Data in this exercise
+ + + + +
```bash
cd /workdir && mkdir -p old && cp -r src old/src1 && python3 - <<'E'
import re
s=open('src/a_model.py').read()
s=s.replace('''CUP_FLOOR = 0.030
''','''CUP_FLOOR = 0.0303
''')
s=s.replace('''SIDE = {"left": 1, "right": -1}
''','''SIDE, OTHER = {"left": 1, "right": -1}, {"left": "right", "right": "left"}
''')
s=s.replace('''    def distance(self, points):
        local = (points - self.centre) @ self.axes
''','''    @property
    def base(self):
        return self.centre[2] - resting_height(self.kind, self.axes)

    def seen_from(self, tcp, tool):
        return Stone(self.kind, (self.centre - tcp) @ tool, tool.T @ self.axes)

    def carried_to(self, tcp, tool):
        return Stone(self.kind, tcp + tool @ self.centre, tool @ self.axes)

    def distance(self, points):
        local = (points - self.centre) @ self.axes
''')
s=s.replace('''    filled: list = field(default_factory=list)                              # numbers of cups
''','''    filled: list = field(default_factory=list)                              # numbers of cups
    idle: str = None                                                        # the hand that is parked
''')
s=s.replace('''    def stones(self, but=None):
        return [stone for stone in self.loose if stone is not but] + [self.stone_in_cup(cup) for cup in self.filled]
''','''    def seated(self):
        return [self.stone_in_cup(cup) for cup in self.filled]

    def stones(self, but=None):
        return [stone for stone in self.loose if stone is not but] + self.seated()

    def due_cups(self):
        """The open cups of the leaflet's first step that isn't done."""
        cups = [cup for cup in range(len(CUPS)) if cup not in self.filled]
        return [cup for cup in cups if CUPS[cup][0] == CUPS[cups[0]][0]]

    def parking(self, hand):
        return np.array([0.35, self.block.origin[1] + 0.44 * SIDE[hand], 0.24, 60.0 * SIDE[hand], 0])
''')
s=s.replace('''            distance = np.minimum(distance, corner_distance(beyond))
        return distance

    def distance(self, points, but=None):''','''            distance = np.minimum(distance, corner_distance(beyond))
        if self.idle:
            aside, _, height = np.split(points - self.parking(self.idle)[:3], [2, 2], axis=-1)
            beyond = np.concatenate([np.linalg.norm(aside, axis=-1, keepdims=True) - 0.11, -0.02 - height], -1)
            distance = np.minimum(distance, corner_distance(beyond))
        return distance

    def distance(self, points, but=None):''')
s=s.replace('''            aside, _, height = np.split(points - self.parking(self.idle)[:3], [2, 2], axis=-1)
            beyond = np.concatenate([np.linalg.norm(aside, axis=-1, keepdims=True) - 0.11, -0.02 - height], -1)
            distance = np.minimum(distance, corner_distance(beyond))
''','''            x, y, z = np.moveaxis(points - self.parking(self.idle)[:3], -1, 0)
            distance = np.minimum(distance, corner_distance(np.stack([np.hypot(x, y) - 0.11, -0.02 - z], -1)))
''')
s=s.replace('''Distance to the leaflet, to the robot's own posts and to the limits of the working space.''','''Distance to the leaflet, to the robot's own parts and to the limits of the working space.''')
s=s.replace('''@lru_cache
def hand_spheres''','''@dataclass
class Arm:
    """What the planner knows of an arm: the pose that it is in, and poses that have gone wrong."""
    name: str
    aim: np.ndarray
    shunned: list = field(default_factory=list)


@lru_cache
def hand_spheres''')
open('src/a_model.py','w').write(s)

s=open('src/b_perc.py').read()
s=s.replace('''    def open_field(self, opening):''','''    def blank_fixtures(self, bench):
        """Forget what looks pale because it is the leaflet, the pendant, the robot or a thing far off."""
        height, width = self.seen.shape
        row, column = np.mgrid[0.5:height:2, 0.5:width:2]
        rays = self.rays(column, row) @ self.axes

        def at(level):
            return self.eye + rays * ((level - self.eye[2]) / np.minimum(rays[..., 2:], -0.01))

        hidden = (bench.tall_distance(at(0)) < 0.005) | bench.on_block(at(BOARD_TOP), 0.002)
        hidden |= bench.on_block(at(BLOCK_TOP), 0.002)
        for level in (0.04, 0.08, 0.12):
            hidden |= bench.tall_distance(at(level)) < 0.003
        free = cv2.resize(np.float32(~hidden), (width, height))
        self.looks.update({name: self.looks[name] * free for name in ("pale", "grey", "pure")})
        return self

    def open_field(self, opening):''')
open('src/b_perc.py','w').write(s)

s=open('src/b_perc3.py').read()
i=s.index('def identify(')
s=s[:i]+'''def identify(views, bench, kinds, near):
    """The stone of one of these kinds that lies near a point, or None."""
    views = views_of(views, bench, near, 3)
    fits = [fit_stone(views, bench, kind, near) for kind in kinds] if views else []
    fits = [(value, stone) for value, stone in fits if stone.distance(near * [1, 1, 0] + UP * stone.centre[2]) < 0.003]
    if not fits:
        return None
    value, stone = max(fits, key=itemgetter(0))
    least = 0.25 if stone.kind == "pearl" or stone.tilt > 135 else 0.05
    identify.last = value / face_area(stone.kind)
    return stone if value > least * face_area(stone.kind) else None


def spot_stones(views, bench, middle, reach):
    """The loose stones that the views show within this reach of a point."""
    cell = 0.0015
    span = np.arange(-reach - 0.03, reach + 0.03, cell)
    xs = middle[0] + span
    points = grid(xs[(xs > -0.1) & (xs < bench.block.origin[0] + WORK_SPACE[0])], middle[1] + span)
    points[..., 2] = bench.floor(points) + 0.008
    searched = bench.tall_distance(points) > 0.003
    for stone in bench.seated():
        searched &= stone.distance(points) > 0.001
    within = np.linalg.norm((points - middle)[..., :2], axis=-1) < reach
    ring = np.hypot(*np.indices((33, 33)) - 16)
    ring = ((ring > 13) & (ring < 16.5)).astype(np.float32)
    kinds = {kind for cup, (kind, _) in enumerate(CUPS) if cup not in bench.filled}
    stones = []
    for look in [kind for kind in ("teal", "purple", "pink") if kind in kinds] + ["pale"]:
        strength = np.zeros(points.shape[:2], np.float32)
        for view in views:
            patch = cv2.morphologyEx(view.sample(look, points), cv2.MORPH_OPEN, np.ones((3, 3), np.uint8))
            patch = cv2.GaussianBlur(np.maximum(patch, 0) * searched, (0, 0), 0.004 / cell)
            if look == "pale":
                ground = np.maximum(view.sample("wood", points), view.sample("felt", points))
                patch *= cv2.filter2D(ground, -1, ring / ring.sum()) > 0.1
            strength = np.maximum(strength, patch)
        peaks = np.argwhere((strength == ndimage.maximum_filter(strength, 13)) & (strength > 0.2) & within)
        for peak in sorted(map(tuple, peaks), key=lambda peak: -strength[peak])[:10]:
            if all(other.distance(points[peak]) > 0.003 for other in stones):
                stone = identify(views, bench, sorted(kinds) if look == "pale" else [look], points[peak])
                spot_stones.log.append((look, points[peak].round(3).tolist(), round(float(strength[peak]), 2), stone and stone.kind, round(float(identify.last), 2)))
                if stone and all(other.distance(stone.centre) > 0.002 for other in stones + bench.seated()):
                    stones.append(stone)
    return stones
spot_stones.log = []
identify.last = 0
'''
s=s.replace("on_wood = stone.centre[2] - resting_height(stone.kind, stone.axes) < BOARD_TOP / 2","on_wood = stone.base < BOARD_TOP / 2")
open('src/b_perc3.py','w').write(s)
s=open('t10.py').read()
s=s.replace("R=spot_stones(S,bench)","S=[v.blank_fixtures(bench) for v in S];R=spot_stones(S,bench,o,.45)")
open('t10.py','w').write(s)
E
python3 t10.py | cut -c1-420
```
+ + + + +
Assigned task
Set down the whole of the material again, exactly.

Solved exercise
```bash
cd /workdir && mkdir -p old && cp -r src old/src1 && python3 - <<'E'
import re
s=open('src/a_model.py').read()
s=s.replace('''CUP_FLOOR = 0.030
''','''CUP_FLOOR = 0.0303
''')
s=s.replace('''SIDE = {"left": 1, "right": -1}
''','''SIDE, OTHER = {"left": 1, "right": -1}, {"left": "right", "right": "left"}
''')
s=s.replace('''    def distance(self, points):
        local = (points - self.centre) @ self.axes
''','''    @property
    def base(self):
        return self.centre[2] - resting_height(self.kind, self.axes)

    def seen_from(self, tcp, tool):
        return Stone(self.kind, (self.centre - tcp) @ tool, tool.T @ self.axes)

    def carried_to(self, tcp, tool):
        return Stone(self.kind, tcp + tool @ self.centre, tool @ self.axes)

    def distance(self, points):
        local = (points - self.centre) @ self.axes
''')
s=s.replace('''    filled: list = field(default_factory=list)                              # numbers of cups
''','''    filled: list = field(default_factory=list)                              # numbers of cups
    idle: str = None                                                        # the hand that is parked
''')
s=s.replace('''    def stones(self, but=None):
        return [stone for stone in self.loose if stone is not but] + [self.stone_in_cup(cup) for cup in self.filled]
''','''    def seated(self):
        return [self.stone_in_cup(cup) for cup in self.filled]

    def stones(self, but=None):
        return [stone for stone in self.loose if stone is not but] + self.seated()

    def due_cups(self):
        """The open cups of the leaflet's first step that isn't done."""
        cups = [cup for cup in range(len(CUPS)) if cup not in self.filled]
        return [cup for cup in cups if CUPS[cup][0] == CUPS[cups[0]][0]]

    def parking(self, hand):
        return np.array([0.35, self.block.origin[1] + 0.44 * SIDE[hand], 0.24, 60.0 * SIDE[hand], 0])
''')
s=s.replace('''            distance = np.minimum(distance, corner_distance(beyond))
        return distance

    def distance(self, points, but=None):''','''            distance = np.minimum(distance, corner_distance(beyond))
        if self.idle:
            aside, _, height = np.split(points - self.parking(self.idle)[:3], [2, 2], axis=-1)
            beyond = np.concatenate([np.linalg.norm(aside, axis=-1, keepdims=True) - 0.11, -0.02 - height], -1)
            distance = np.minimum(distance, corner_distance(beyond))
        return distance

    def distance(self, points, but=None):''')
s=s.replace('''            aside, _, height = np.split(points - self.parking(self.idle)[:3], [2, 2], axis=-1)
            beyond = np.concatenate([np.linalg.norm(aside, axis=-1, keepdims=True) - 0.11, -0.02 - height], -1)
            distance = np.minimum(distance, corner_distance(beyond))
''','''            x, y, z = np.moveaxis(points - self.parking(self.idle)[:3], -1, 0)
            distance = np.minimum(distance, corner_distance(np.stack([np.hypot(x, y) - 0.11, -0.02 - z], -1)))
''')
s=s.replace('''Distance to the leaflet, to the robot's own posts and to the limits of the working space.''','''Distance to the leaflet, to the robot's own parts and to the limits of the working space.''')
s=s.replace('''@lru_cache
def hand_spheres''','''@dataclass
class Arm:
    """What the planner knows of an arm: the pose that it is in, and poses that have gone wrong."""
    name: str
    aim: np.ndarray
    shunned: list = field(default_factory=list)


@lru_cache
def hand_spheres''')
open('src/a_model.py','w').write(s)

s=open('src/b_perc.py').read()
s=s.replace('''    def open_field(self, opening):''','''    def blank_fixtures(self, bench):
        """Forget what looks pale because it is the leaflet, the pendant, the robot or a thing far off."""
        height, width = self.seen.shape
        row, column = np.mgrid[0.5:height:2, 0.5:width:2]
        rays = self.rays(column, row) @ self.axes

        def at(level):
            return self.eye + rays * ((level - self.eye[2]) / np.minimum(rays[..., 2:], -0.01))

        hidden = (bench.tall_distance(at(0)) < 0.005) | bench.on_block(at(BOARD_TOP), 0.002)
        hidden |= bench.on_block(at(BLOCK_TOP), 0.002)
        for level in (0.04, 0.08, 0.12):
            hidden |= bench.tall_distance(at(level)) < 0.003
        free = cv2.resize(np.float32(~hidden), (width, height))
        self.looks.update({name: self.looks[name] * free for name in ("pale", "grey", "pure")})
        return self

    def open_field(self, opening):''')
open('src/b_perc.py','w').write(s)

s=open('src/b_perc3.py').read()
i=s.index('def identify(')
s=s[:i]+'''def identify(views, bench, kinds, near):
    """The stone of one of these kinds that lies near a point, or None."""
    views = views_of(views, bench, near, 3)
    fits = [fit_stone(views, bench, kind, near) for kind in kinds] if views else []
    fits = [(value, stone) for value, stone in fits if stone.distance(near * [1, 1, 0] + UP * stone.centre[2]) < 0.003]
    if not fits:
        return None
    value, stone = max(fits, key=itemgetter(0))
    least = 0.25 if stone.kind == "pearl" or stone.tilt > 135 else 0.05
    identify.last = value / face_area(stone.kind)
    return stone if value > least * face_area(stone.kind) else None


def spot_stones(views, bench, middle, reach):
    """The loose stones that the views show within this reach of a point."""
    cell = 0.0015
    span = np.arange(-reach - 0.03, reach + 0.03, cell)
    xs = middle[0] + span
    points = grid(xs[(xs > -0.1) & (xs < bench.block.origin[0] + WORK_SPACE[0])], middle[1] + span)
    points[..., 2] = bench.floor(points) + 0.008
    searched = bench.tall_distance(points) > 0.003
    for stone in bench.seated():
        searched &= stone.distance(points) > 0.001
    within = np.linalg.norm((points - middle)[..., :2], axis=-1) < reach
    ring = np.hypot(*np.indices((33, 33)) - 16)
    ring = ((ring > 13) & (ring < 16.5)).astype(np.float32)
    kinds = {kind for cup, (kind, _) in enumerate(CUPS) if cup not in bench.filled}
    stones = []
    for look in [kind for kind in ("teal", "purple", "pink") if kind in kinds] + ["pale"]:
        strength = np.zeros(points.shape[:2], np.float32)
        for view in views:
            patch = cv2.morphologyEx(view.sample(look, points), cv2.MORPH_OPEN, np.ones((3, 3), np.uint8))
            patch = cv2.GaussianBlur(np.maximum(patch, 0) * searched, (0, 0), 0.004 / cell)
            if look == "pale":
                ground = np.maximum(view.sample("wood", points), view.sample("felt", points))
                patch *= cv2.filter2D(ground, -1, ring / ring.sum()) > 0.1
            strength = np.maximum(strength, patch)
        peaks = np.argwhere((strength == ndimage.maximum_filter(strength, 13)) & (strength > 0.2) & within)
        for peak in sorted(map(tuple, peaks), key=lambda peak: -strength[peak])[:10]:
            if all(other.distance(points[peak]) > 0.003 for other in stones):
                stone = identify(views, bench, sorted(kinds) if look == "pale" else [look], points[peak])
                spot_stones.log.append((look, points[peak].round(3).tolist(), round(float(strength[peak]), 2), stone and stone.kind, round(float(identify.last), 2)))
                if stone and all(other.distance(stone.centre) > 0.002 for other in stones + bench.seated()):
                    stones.append(stone)
    return stones
spot_stones.log = []
identify.last = 0
'''
s=s.replace("on_wood = stone.centre[2] - resting_height(stone.kind, stone.axes) < BOARD_TOP / 2","on_wood = stone.base < BOARD_TOP / 2")
open('src/b_perc3.py','w').write(s)
s=open('t10.py').read()
s=s.replace("R=spot_stones(S,bench)","S=[v.blank_fixtures(bench) for v in S];R=spot_stones(S,bench,o,.45)")
open('t10.py','w').write(s)
E
python3 t10.py | cut -c1-420
```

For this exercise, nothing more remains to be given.